Richard Spooner (28 July 1783 – 24 November 1864) was a British businessman and politician. In his youth he was a Radical reformer, but in later life he moved to the political right to become an Ultra-Tory.

==Early life and family==
Spooner was born at Rookery House in Birches Green, Erdington, and was the son of Isaac Spooner, a banker and magistrate in nearby Birmingham. Following education at Rugby School, he joined a banking company, where he was in partnership with Thomas Attwood. In 1804 he married Charlotte Wetherell, daughter of Nathan Wetherell, the Dean of Hereford. He was involved in the civic life of Birmingham, helping to found the Mechanics Institute in 1820, of which he was the first president.

==Radical politics==
In 1812 Spooner and Attwood led a campaign to repeal the orders in council introduced in 1807 as part of the government's campaign of economic warfare against France. The orders, which severely effected the trade of Birmingham were repealed later in the year.

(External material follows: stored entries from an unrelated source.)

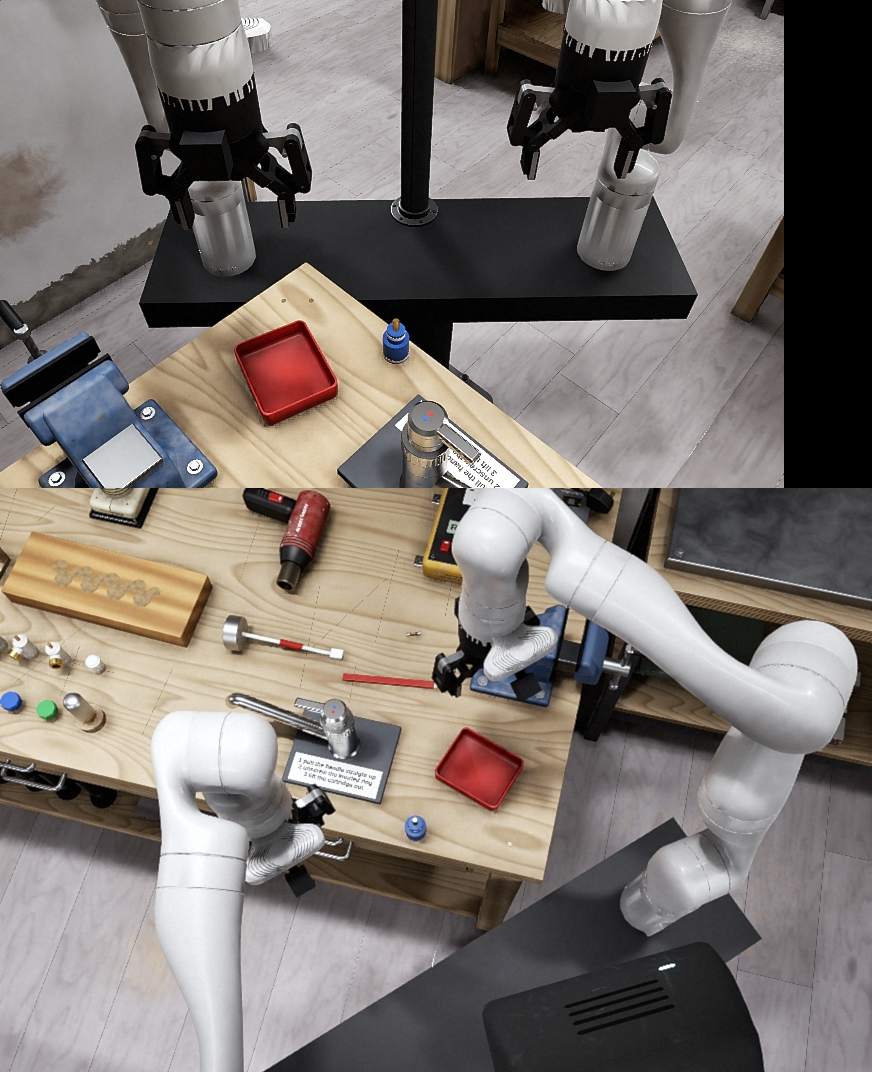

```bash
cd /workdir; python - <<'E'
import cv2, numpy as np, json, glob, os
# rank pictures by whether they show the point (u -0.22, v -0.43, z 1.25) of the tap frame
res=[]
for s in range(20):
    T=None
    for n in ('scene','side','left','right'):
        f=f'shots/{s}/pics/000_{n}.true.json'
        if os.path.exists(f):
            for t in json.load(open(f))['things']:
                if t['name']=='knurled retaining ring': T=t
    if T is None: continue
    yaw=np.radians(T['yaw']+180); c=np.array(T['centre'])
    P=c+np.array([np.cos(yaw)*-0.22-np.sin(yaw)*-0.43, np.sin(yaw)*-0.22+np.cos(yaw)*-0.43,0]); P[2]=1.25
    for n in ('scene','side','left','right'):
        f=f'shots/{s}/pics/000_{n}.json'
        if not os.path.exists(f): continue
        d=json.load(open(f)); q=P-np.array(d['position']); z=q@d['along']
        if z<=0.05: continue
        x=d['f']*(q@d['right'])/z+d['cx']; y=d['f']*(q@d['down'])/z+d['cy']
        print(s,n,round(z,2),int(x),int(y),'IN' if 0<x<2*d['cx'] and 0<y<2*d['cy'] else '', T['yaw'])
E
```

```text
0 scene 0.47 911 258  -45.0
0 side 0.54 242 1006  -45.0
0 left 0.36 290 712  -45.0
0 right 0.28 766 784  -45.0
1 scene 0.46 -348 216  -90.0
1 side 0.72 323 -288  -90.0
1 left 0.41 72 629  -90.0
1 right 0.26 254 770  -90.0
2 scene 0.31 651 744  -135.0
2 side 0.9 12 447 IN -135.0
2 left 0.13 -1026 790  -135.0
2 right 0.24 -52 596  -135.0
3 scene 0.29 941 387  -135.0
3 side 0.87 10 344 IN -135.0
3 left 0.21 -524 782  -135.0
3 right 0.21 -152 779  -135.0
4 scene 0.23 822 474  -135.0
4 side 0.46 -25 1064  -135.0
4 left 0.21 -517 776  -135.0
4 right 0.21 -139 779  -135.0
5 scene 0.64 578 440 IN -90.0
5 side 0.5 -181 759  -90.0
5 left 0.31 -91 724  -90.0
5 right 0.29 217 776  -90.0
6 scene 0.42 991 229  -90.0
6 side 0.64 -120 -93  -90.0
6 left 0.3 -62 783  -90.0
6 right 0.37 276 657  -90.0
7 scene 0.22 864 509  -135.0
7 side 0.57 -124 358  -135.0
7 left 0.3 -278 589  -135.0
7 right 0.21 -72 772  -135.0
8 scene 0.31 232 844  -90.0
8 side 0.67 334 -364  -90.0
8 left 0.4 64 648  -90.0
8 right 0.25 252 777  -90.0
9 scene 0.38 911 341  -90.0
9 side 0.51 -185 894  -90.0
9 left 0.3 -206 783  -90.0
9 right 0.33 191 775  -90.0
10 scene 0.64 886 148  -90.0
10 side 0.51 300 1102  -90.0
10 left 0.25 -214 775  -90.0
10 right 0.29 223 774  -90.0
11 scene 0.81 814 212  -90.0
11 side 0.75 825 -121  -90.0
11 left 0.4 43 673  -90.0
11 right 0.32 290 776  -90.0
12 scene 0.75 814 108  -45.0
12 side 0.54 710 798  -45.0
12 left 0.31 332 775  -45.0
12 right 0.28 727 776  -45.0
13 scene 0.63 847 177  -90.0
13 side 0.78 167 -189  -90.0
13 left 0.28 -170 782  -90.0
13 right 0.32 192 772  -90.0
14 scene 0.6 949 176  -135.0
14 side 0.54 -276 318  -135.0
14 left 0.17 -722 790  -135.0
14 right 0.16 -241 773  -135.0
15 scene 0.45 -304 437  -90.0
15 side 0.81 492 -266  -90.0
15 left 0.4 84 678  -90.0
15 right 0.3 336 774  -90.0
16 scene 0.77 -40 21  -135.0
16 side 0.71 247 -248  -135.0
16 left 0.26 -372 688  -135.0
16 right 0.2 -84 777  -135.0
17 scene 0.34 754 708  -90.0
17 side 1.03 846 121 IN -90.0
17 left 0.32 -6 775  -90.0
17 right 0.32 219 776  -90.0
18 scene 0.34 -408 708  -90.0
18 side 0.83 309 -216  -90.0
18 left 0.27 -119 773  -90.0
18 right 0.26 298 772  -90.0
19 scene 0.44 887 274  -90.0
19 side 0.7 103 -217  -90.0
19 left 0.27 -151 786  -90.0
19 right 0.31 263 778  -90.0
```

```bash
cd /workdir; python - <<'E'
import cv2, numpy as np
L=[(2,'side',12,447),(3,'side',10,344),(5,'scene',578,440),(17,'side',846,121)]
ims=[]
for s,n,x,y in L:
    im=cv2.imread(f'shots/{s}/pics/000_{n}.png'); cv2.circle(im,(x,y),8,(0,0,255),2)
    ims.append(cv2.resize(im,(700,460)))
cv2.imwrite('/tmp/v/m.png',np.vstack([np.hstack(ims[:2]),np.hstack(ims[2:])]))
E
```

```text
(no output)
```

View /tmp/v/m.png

In March 1820 he contested the general election at Boroughbridge, Yorkshire. The constituency was a two-seat "pocket borough" in the hands of the Dukes of Newcastle, who supported the Tory candidates. However, Spooner, running as a Radical, and Marmaduke Lawson, a Whig were elected. Three months later, the Tories managed to have the election of both MPs overturned on petition.

In 1826 Spooner again stood for parliament at Warwickshire. While he had overwhelming support from the voters of Birmingham, he was unsuccessful. In December of the same year a parliamentary vacancy was caused, when Richard Ironmonger MP for Stafford died. Spooner was chosen as the Radical candidate to contest the ensuing by-election, but was defeated in a straight fight by the Whig, Thomas Beaumont. He was expected to contest the seat again at the next general election in 1830. Instead he stood at Coventry, where his colleague Attwood had been requested to stand, but had declined. Once again, he failed to be elected.

==Move to the Tories==
By 1832 Spooner's repeated electoral defeats led to his moving away from Radical politics. In that year he was asked to join the Birmingham Political Union, but declined the invitation. By the time of the 1835 general election he had made a complete change in his political views. The Birmingham Daily Post described his conversion:
"...from having been a bold and uncompromising Liberal, became ultimately one of the most determined, immovable and obstructive members of the ultra-Tory party."

==Member of parliament for Birmingham==

In 1835 and 1841 Spooner stood as the Tory candidate against Birmingham's sitting Radical MPs. He was heavily defeated on both occasions. In 1844, Joshua Scholefield, one of the town's members of parliament, died. Consequently, a by-election was held. Spooner was again the Tory candidate and was opposed by William Scholefield, son of the deceased MP, who was expected to hold the seat for the Radicals. However, the Whig/Radical vote was split when a third candidate, Joseph Sturge, entered the contest. Spooner was elected "most likely to his own astonishment" as the first Tory MP for Birmingham. It was noted that the "personal liking felt for the man was temporarily permitted to outweigh the general resentment at his political apostasy". At the next general election in 1847 the Whigs were reunited, and Spooner lost the seat to William Scholefield.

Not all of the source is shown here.